Right now, sales of pay-at-the-table systems aren't significant; but within three years, consumers will start demanding them, Bergeron added.

VeriFone's investment in this area gives ISOs their selling point: "We've spent millions integrating these systems with Micros and Aloha" and capturing their dealer and direct-market channels, Bergeron said.

Lipman also brings additional research and development dollars to VeriFone. "The ante to the poker game in R&D is going up and up," Bergeron said. Lipman adds $15 million to VeriFone's $50 million R&D expenditure for 2006.

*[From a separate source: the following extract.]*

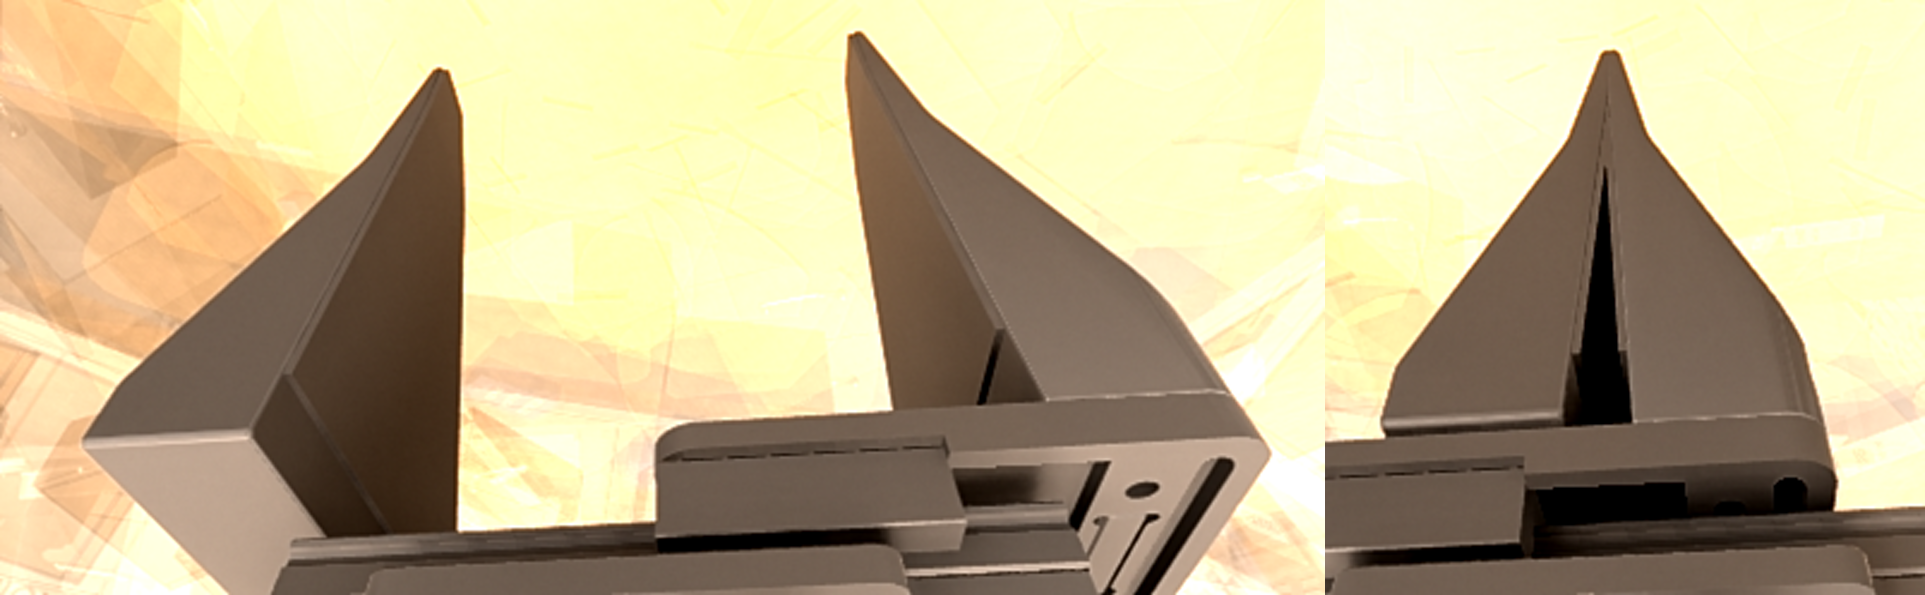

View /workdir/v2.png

Research spending is crucial to VeriFone's push to stay ahead of industry needs, Bergeron said. Rather than becoming a commodity, the equipment business has grown far more complex, with multimedia equipment and systems for multilane retail. "The whole smart-card thing in Europe ... takes a high spend of research and development to get there."

Other markets

Lipman's inroads into international markets were also a key driver to the acquisition. The company had forged its way into countries where VeriFone had done little: Turkey, China, Spain, Italy and Brazil.

By 2008, 60% to 70% of VeriFone's sales will be outside the United States, Bergeron said. Card systems have big potential in the cash economies of China and Mexico, where governments subsidize the conversion because electronic transactions enable the collection of far more value-added (sales) tax, which is currently paid on the honor system, he added.

VeriFone also completed the acquisition of Trintech Group Plc's payment systems business for $12.1 million in cash on Sept. 1. The assets acquired included Trintech's unattended and outdoor payment systems and EFT software.